Quem consegue, procura refúgio nas cidades vizinhas, como Tawila, a cerca de 50 quilómetros de El-Fasher, que terá recebido cerca de 9000 deslocados – a juntar aos cerca de 600 mil que já lá estavam desde Abril, no rescaldo do mortífero ataque ao campo de Zamzam. Outras tentaram cruzar a fronteira com o Chade, a cerca de 300 quilómetros, onde encontram refúgio no campo de deslocados de Tiné, perto da fronteira entre os dois países.

Qualquer que seja a rota escolhida, o caminho não está isento de perigos. Membros do grupo paramilitar patrulham a zona com carrinhas brancas, “paravam-nos e feriam-nos”, conta Hamza Assadeck Abdoulrahman, que ficou em El-Fasher com o pai para combater, numa altura em que o resto da família já estava no Chade. Falou com o Libèration em Tiné, na fronteira. “Chamavam-nos filhos da puta, escravos, negros”, recorda. “Põem algumas pessoas de parte, roubam-nas ou então atiram aleatoriamente se forem negras.”

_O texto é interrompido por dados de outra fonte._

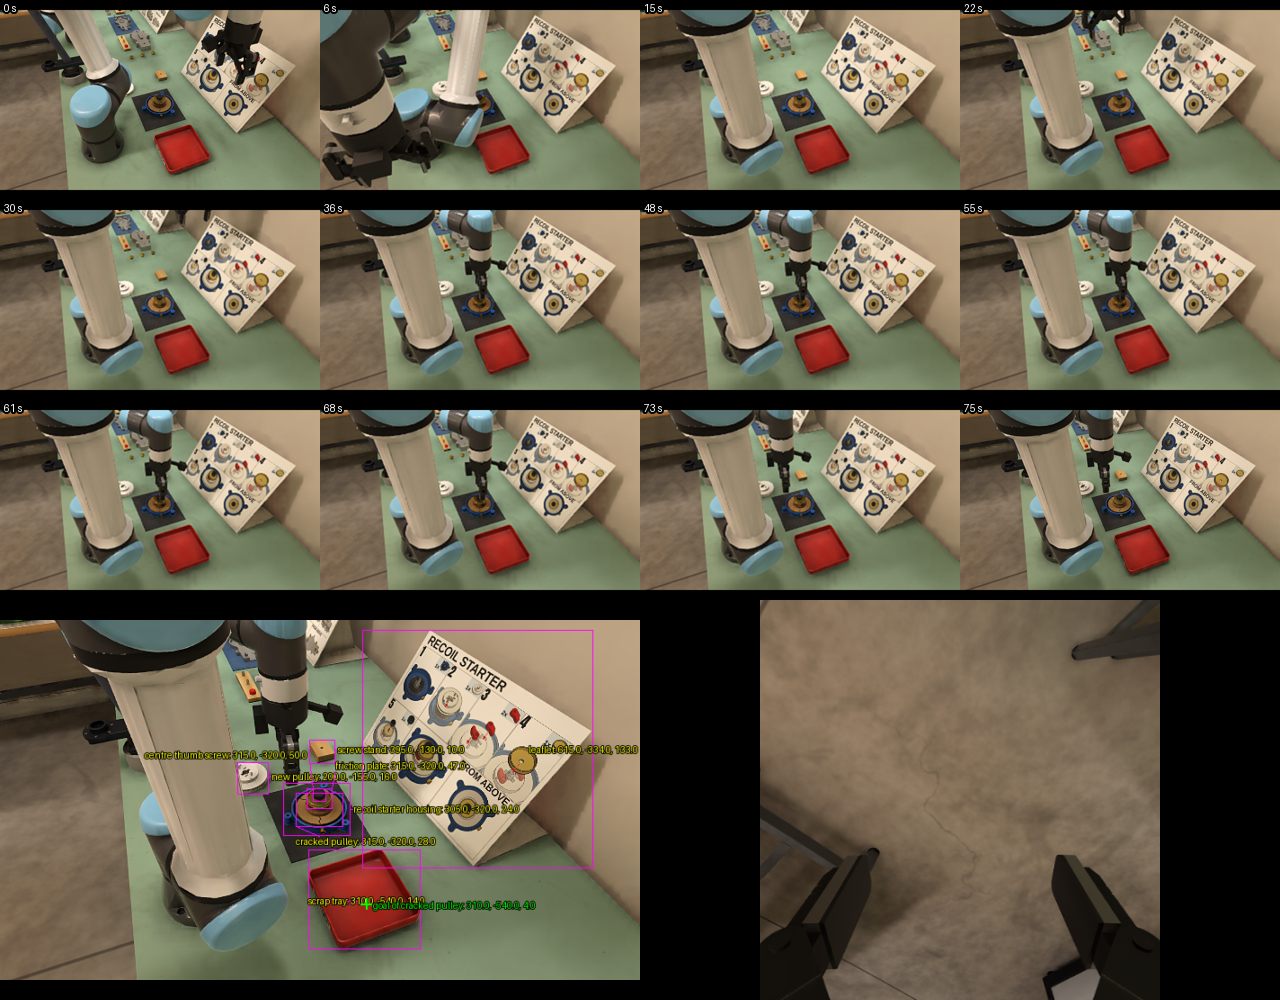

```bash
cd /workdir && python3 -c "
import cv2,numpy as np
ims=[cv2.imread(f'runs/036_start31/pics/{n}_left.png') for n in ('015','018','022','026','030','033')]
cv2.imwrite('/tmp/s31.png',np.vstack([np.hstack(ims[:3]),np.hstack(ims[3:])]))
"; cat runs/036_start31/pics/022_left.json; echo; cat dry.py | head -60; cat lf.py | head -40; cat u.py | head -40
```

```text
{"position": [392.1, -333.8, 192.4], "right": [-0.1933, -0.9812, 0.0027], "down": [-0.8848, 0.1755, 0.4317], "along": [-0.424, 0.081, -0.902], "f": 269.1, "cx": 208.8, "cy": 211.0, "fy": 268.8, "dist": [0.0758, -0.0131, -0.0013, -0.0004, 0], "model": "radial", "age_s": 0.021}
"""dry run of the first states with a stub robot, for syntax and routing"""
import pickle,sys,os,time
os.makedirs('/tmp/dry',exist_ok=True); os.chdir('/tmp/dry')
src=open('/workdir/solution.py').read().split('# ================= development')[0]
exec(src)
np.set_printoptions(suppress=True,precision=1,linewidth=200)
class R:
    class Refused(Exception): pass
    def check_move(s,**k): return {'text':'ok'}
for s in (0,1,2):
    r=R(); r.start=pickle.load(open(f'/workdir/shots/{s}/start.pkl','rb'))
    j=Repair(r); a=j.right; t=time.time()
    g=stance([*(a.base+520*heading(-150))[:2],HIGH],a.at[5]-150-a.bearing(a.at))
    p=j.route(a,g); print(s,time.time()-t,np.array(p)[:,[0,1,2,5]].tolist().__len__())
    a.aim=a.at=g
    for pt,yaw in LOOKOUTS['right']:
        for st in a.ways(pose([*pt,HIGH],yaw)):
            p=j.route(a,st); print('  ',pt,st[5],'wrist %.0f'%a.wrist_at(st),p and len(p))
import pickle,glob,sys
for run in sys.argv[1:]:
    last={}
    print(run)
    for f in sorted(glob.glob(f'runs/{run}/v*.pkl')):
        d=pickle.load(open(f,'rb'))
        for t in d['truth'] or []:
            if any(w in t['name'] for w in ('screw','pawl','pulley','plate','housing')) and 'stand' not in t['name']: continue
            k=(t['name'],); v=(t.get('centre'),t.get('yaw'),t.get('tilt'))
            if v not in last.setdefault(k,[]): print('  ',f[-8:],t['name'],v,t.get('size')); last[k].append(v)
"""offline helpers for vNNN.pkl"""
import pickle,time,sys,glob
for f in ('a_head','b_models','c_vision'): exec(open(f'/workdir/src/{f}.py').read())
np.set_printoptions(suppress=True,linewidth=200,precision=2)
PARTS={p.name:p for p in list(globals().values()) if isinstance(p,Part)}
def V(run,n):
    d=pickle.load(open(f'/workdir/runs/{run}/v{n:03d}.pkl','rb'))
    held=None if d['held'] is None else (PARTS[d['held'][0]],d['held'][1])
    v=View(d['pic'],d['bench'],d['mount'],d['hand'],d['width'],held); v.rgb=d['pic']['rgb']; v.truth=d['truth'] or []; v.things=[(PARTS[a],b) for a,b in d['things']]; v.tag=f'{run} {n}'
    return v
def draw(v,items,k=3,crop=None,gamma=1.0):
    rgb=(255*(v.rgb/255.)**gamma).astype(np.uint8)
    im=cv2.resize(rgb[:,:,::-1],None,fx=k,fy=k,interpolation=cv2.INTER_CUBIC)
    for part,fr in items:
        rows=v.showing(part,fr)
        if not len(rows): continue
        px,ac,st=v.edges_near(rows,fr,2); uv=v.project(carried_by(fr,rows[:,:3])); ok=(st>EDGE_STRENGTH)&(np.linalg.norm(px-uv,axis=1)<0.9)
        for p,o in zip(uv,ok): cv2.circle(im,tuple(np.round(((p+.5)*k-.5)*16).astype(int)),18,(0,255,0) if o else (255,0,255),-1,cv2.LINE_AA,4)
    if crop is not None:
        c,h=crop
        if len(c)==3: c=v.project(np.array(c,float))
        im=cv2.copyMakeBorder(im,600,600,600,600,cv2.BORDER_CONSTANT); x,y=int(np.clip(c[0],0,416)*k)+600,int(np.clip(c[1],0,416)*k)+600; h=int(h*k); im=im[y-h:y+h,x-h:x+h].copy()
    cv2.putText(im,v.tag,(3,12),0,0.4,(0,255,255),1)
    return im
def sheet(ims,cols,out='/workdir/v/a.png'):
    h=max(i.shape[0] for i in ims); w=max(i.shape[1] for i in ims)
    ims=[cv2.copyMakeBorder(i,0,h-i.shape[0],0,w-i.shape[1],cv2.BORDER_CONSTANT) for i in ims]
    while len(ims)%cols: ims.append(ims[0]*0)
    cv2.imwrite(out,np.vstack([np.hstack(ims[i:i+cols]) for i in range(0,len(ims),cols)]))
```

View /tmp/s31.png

Quase todas as pessoas que falam com o jornal francês contam uma história parecida da fatídica noite de 25 de Outubro: o medo, a tentativa de fuga nocturna, as execuções sumárias nas ruas da cidade, os cadáveres em trincheiras. Hamza recorda ter-se tentado esconder, durante a fuga, numa trincheira, onde encontrou três corpos sem vida. Acredita serem traficantes mortos ao tentarem entrar com mantimentos, tentando contornar o bloqueio a que foram sujeitos os residentes em El-Fasher durante mais de 500 dias.

Mouna Mahamat Oumour, 42 anos, foi das que conseguiu fugir com os três filhos, alguns vizinhos e familiares. O grupo foi atingido por um projéctil, que feriu duas pessoas e matou outras: “Quando me virei, vi a minha tia dilacerada. Cobrimos-lhe o corpo com um pano e continuámos a caminhar”. “Não conseguíamos mais chorar”, afirma. Conta também histórias de chantagem, nos vários checkpoints das RSF: “Têm telefones ligados ao [satélite] Starlink e forçam as pessoas a ligar aos seus familiares para que consigam enviar dinheiro para continuar a viagem.”

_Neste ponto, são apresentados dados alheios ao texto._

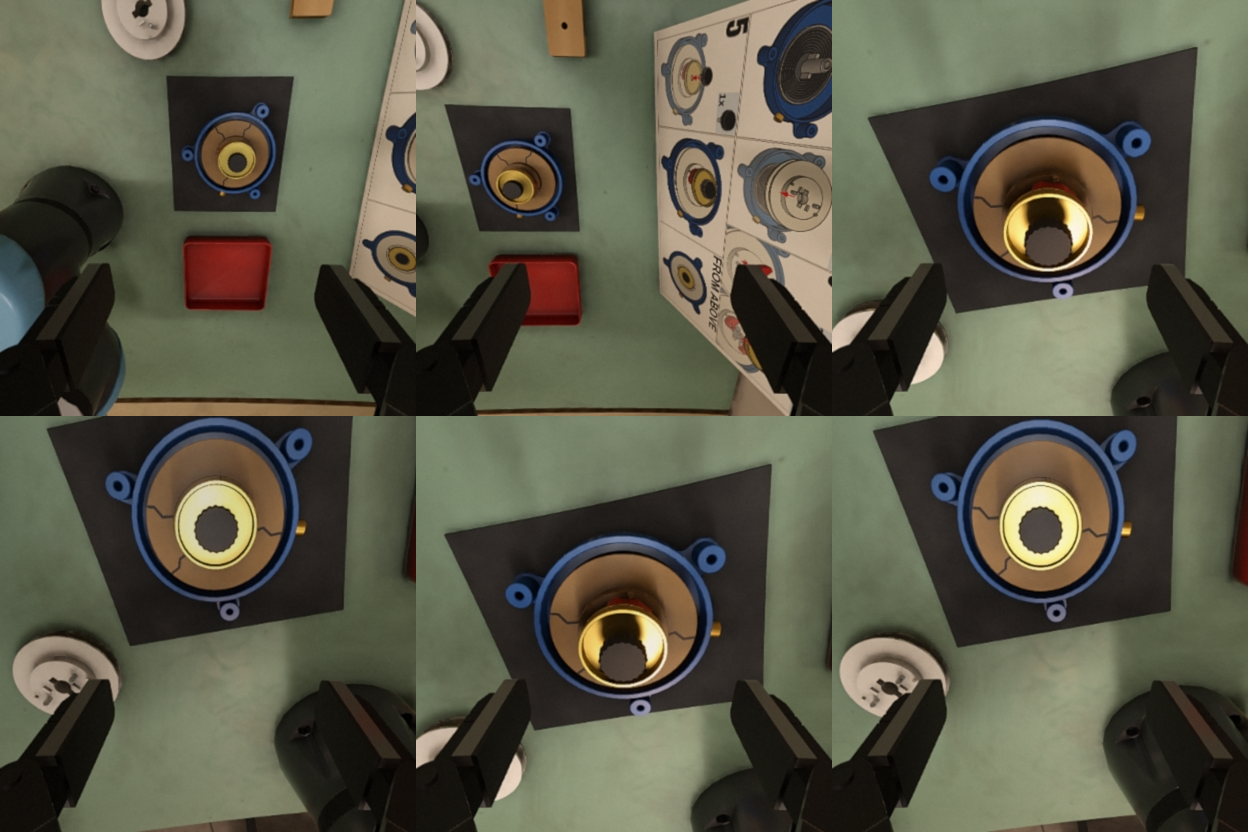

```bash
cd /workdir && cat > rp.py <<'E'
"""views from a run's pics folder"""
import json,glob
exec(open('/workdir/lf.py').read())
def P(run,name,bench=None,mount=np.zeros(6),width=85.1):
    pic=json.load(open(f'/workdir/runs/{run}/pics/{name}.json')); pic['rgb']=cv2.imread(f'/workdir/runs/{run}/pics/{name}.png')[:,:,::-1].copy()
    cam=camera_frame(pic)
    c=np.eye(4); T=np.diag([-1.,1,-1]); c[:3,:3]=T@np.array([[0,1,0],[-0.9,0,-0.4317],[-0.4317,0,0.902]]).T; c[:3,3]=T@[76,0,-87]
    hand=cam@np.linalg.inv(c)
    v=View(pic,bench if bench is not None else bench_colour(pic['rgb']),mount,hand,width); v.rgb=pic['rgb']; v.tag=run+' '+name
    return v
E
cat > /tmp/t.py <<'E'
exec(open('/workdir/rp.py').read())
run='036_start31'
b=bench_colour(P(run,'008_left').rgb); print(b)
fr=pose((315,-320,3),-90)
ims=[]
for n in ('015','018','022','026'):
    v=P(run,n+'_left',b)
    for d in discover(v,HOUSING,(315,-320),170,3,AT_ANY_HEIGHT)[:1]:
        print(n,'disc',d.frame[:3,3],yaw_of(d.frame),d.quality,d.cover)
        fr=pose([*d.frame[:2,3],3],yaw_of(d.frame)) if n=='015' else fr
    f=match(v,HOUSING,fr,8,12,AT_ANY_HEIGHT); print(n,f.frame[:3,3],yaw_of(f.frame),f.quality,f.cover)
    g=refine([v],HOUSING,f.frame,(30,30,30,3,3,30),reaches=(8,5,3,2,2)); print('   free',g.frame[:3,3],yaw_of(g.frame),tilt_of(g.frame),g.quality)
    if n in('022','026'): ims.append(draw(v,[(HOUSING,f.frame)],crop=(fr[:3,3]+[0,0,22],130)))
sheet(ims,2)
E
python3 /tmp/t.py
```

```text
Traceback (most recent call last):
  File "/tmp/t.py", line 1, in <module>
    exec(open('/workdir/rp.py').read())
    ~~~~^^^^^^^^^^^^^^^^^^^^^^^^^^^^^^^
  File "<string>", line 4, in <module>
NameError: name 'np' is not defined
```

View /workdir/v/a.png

As mulheres, em particular, enfrentam mais perigos. A violência sexual é usada como arma de guerra “de forma deliberada e sistemática”, de acordo com a directora regional da ONU Mulheres, Anna Mutavati, citada pela Reuters. “Os corpos das mulheres tornam-se um cenário de crime no Sudão. Não há espaços seguros.”

A tudo isto junta-se a fome. Com um cerco que impediu a entrada de comida, muitos dos que saem estão em estados graves e malnutrição. O cenário é particularmente grave junto das crianças: 70% das que fugiram tinham malnutrição aguda e 30% malnutrição aguda severa, de acordo com os Médicos Sem Fronteiras. “Tínhamos tanta fome que começámos a comer ração animal”, conta uma mulher citada pela organização. “No início era de graça, mas depois tínhamos de a comprar”, recorda. Um quilo e meio chegou a custar cerca de 18 euros em Junho.